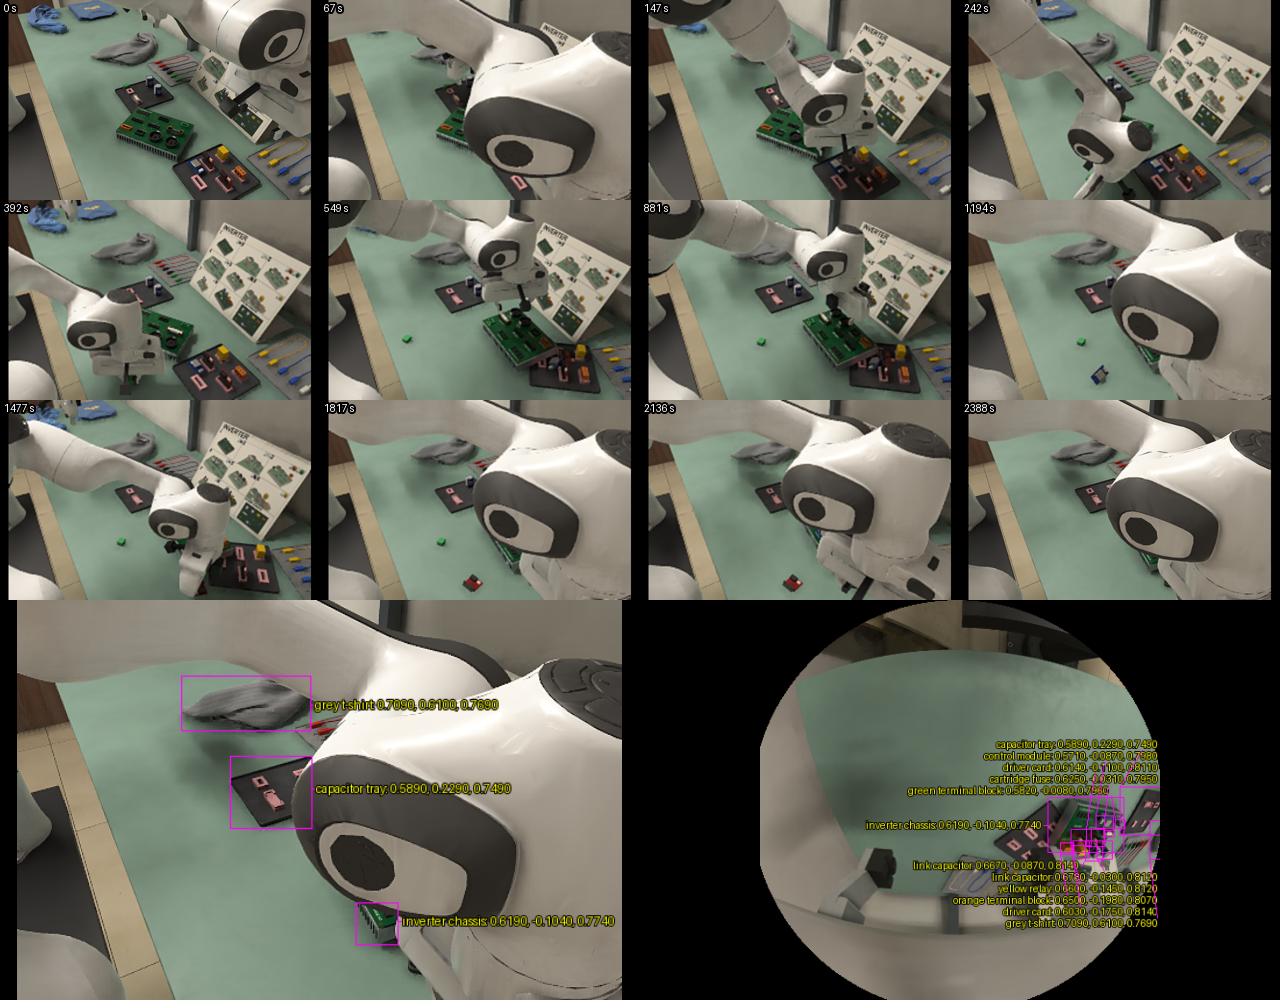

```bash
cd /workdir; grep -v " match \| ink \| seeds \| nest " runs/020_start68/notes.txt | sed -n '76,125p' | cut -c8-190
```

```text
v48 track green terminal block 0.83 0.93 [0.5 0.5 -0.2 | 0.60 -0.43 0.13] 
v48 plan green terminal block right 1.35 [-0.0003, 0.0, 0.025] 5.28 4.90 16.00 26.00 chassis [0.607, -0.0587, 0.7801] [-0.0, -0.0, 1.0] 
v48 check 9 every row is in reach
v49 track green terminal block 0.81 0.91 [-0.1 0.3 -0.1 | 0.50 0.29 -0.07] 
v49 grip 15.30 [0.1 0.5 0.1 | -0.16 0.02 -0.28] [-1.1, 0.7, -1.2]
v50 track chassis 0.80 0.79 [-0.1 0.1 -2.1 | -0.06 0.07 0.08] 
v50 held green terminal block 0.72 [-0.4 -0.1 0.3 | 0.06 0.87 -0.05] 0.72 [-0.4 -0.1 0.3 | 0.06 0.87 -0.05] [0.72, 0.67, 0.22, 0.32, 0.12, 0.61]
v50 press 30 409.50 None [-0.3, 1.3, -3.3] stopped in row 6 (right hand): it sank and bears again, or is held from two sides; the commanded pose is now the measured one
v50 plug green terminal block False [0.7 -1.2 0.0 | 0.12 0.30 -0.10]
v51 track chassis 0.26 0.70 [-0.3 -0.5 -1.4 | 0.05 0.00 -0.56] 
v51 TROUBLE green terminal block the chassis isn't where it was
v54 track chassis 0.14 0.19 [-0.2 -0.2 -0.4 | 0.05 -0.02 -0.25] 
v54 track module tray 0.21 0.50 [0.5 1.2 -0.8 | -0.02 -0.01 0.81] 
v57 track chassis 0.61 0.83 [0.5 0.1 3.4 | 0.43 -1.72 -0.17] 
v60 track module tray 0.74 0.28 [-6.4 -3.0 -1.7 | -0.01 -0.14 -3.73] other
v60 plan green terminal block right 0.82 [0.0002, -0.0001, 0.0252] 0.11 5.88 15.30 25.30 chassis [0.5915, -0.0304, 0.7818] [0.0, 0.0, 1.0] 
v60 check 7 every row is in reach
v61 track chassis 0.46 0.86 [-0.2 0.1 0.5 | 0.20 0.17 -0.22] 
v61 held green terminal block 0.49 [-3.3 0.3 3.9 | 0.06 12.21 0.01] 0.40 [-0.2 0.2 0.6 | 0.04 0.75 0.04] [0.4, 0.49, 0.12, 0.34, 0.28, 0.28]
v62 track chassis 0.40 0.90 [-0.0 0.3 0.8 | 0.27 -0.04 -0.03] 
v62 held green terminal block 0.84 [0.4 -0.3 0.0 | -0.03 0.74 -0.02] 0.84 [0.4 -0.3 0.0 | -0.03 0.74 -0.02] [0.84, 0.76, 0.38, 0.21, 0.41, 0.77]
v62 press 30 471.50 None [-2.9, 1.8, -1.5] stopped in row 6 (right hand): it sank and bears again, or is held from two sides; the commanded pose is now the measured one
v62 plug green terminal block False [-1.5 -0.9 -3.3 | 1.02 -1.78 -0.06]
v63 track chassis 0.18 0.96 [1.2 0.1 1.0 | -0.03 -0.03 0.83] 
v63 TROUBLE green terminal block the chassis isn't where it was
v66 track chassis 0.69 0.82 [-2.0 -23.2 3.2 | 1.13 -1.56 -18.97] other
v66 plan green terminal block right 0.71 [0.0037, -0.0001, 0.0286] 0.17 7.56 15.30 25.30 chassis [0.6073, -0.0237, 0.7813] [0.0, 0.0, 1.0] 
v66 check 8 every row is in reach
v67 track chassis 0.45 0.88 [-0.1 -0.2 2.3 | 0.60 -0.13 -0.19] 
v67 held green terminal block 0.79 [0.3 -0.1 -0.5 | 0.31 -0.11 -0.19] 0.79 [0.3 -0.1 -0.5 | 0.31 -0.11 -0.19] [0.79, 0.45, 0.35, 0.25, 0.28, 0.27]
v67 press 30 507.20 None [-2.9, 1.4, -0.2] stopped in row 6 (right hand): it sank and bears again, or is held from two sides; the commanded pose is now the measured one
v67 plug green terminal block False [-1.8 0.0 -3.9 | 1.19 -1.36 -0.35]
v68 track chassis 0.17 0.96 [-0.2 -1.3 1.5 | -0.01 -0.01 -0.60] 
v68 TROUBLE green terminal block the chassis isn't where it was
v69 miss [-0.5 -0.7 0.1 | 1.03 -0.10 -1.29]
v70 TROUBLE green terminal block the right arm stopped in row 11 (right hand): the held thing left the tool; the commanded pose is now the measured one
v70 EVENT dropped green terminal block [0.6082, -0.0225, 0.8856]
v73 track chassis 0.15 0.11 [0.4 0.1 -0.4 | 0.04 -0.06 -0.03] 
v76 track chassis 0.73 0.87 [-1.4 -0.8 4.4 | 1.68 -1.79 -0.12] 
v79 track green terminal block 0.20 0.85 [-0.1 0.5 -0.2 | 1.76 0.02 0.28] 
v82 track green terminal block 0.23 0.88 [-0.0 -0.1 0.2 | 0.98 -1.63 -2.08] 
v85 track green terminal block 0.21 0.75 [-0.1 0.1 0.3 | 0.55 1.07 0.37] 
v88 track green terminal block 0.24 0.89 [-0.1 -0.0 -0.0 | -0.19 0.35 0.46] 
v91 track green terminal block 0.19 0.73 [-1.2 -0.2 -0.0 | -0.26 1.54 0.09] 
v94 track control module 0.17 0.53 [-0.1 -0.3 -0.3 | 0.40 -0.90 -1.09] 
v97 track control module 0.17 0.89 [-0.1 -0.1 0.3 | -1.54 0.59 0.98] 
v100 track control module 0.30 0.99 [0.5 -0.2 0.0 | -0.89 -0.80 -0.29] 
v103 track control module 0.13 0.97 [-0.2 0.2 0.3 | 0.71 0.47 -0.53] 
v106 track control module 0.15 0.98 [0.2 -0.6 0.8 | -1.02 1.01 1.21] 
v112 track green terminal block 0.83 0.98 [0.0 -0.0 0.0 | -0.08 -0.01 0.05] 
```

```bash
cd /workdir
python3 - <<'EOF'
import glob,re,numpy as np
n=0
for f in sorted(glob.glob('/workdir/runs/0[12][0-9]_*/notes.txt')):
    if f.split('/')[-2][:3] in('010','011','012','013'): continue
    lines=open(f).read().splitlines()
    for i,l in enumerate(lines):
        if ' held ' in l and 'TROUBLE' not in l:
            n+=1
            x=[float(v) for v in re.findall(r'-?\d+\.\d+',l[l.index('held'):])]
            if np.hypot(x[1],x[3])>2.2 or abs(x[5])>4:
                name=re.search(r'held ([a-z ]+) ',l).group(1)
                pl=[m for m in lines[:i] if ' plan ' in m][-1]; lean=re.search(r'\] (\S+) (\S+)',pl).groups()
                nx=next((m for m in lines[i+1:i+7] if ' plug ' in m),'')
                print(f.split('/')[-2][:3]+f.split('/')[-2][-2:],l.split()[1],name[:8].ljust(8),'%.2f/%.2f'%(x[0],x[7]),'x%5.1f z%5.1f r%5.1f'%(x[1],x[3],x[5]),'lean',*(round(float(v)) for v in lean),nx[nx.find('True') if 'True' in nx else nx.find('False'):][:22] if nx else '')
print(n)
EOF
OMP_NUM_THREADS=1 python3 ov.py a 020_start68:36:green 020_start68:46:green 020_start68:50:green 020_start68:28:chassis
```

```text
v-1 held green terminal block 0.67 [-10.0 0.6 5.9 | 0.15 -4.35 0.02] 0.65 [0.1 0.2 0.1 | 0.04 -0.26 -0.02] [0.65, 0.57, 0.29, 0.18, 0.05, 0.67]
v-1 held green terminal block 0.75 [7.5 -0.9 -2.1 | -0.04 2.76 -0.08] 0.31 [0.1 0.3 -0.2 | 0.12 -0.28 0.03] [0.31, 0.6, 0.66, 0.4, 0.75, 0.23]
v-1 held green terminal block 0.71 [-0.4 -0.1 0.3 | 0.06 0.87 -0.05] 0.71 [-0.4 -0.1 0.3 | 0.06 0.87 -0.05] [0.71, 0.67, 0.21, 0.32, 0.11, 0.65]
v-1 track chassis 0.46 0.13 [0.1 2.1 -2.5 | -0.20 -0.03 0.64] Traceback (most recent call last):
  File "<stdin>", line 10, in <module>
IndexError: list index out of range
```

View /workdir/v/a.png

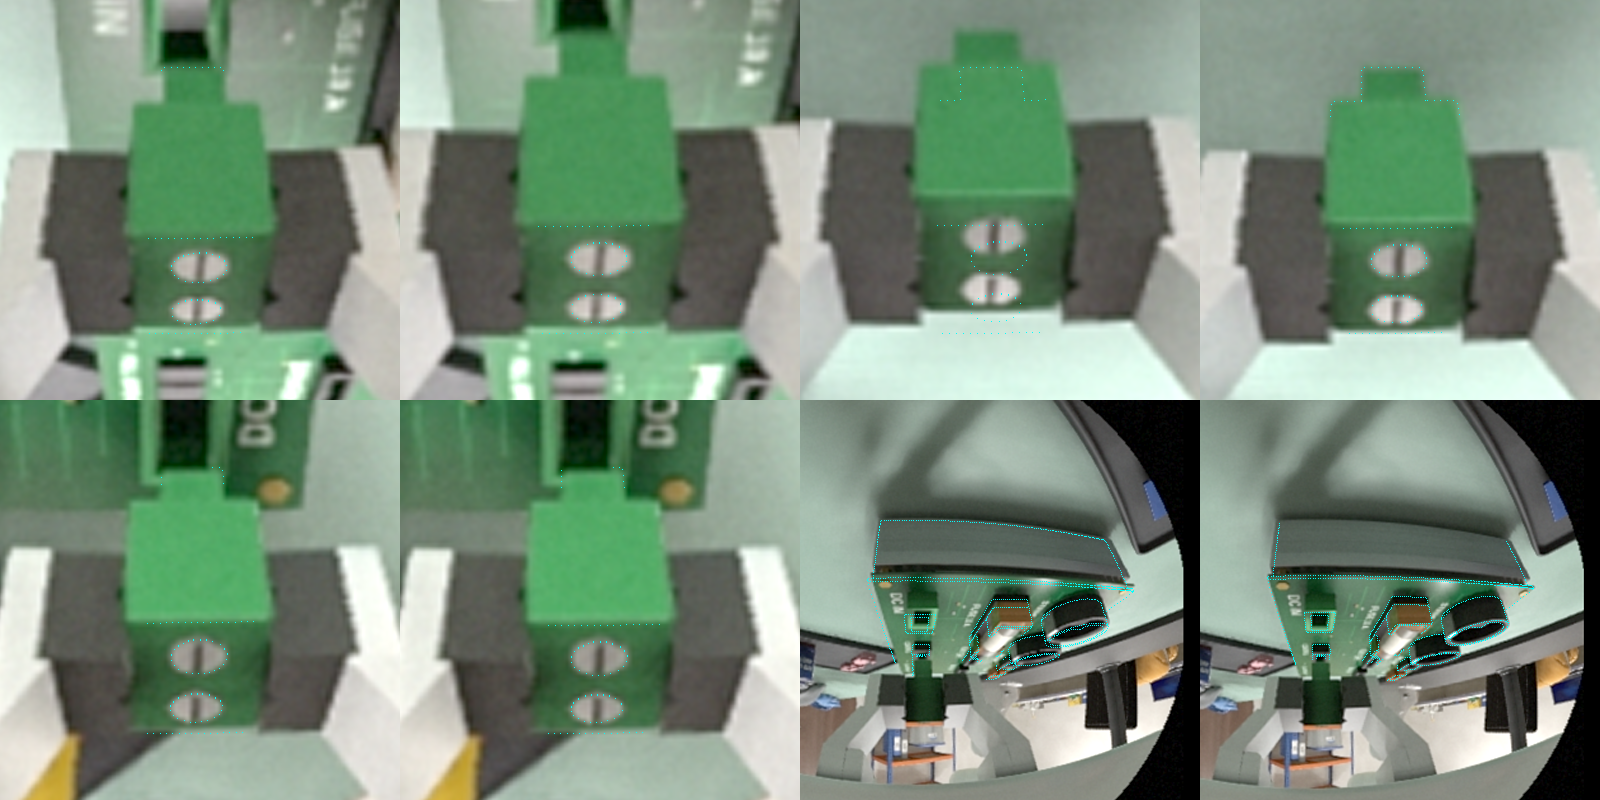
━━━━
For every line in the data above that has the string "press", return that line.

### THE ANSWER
v50 press 30 409.50 None [-0.3, 1.3, -3.3] stopped in row 6 (right hand): it sank and bears again, or is held from two sides; the commanded pose is now the measured one
v62 press 30 471.50 None [-2.9, 1.8, -1.5] stopped in row 6 (right hand): it sank and bears again, or is held from two sides; the commanded pose is now the measured one
v67 press 30 507.20 None [-2.9, 1.4, -0.2] stopped in row 6 (right hand): it sank and bears again, or is held from two sides; the commanded pose is now the measured one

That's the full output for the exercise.